I open the nightstand drawer and carefully remove the bracelet I haven’t worn since Mortie left the hospital. I grab the folded-up picture of the three of us, arms slung around each other with three separate smiles boasting several missing teeth.

Almost all my life, I’ve been third-best. The triplet who would rather sculpt than practice the piano or take acting lessons. The one who sat in the very back of every recital and rehearsal with a pencil in my hand and my nose in a sketchbook.

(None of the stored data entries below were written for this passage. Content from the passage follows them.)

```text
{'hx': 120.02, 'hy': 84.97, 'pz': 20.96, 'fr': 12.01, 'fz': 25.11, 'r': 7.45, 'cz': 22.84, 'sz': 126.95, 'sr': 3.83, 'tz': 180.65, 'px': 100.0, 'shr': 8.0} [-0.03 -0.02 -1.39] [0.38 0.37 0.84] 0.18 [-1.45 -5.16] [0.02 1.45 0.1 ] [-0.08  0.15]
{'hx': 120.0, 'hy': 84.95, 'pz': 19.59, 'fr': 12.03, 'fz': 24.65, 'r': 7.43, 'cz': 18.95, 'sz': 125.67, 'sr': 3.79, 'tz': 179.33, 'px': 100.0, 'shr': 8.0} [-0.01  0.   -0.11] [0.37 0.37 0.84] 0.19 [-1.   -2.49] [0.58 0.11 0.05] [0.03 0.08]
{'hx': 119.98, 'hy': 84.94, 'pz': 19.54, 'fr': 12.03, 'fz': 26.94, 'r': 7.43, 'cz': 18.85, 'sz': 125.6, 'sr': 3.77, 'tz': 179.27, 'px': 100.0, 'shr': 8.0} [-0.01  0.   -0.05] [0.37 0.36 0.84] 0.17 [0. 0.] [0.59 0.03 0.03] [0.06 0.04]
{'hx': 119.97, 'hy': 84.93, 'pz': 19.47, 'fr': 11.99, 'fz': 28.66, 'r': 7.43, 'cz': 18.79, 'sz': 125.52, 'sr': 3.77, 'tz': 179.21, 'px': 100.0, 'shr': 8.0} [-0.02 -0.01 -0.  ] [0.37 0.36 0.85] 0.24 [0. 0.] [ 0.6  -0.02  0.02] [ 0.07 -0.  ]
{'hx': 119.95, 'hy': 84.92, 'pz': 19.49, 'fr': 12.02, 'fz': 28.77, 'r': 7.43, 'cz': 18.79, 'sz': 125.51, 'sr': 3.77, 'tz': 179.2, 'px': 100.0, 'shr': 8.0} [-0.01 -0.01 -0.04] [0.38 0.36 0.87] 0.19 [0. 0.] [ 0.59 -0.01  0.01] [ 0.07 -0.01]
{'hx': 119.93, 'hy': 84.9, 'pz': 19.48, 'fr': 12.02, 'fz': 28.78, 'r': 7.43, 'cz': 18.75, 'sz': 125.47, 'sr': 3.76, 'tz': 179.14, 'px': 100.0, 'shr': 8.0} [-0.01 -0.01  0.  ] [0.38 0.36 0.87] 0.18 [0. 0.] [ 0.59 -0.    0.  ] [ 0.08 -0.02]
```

I may have cheered them on from a distance, but I never turned down an opportunity to help my brother with his lines or practice dancing with my sister. And when they both settled into their careers, I was proud of their accomplishments even though I hate the crowds, cameras, and flashy Hollywood lifestyle. It didn’t matter because I knew it madethemhappy.

Somewhere along the way, my role morphed into consoling Mom whenever she missed Leah and Mortie, because she’d cry, and I hated her tears more than anything in the world. I helped Dad around the house, teaching myself how to fix drywall and busted pipes because he was, and still is, shit with any kind of tool.

The guilt of saying no to any of them became unbearable. All it took was a single twinge of disappointment, and I’d crumble.

Mortie and Leah had the kind of talent that put stars in our parents’ eyes, and I became the one they depended on to come through. The voice of reason. The one who would take care of things that needed taking care of.

The thin gold chain slides through my fingers as the diamonds sparkle in the light. Heather has no idea of the truth, and the minute I tell her, the fragile amount of trust she’s given me will wither and die.

She’ll never forgive me for deceiving her.

“Is this what you wanted?” I ask my sister as if she could possibly hear me. “To give me signs, show me what it could be like to be happy, only to have it blow up in my face?”

I’ve felt isolation and I’ve felt despair, but this level of lost when it comes to what to do about her, is unsettling. I could be the asshole she once thought I was and push her away. I’ve been pretending to be the famous Marcus Matthews for so long, it wouldn’t be that hard to pretend I don’t truly care for her.

I utter a pathetic laugh because of course I care about Heather. And the thought of hurting her nearly brings me to my knees because I’m miserably, desperately in fucking love with her.

CHAPTEREIGHTEEN

Marcus

We lowered Leah into the earth on the coldest day in Los Angeles’ history.

Mom held on to me and Mortie with everything she had—one arm around each of our backs, and we held her just as tight. Uncaring that we were grown men or that bending to accommodate her small stature put a crick in our necks and shoulders.

It was as if she knew if she let go, even for a second, we might disappear, just as her only daughter had.

Mortie sobbed with her, while Dad was quiet and still as stone. But me? I was suffocating in a way that didn’t stop at robbing my lungs of air but left my body boneless.

Leah lay there in a pretty pink casket, arms crossed with her hair and makeup done, while a sea of paparazzi and media surrounded the fenced-off portion of the cemetery.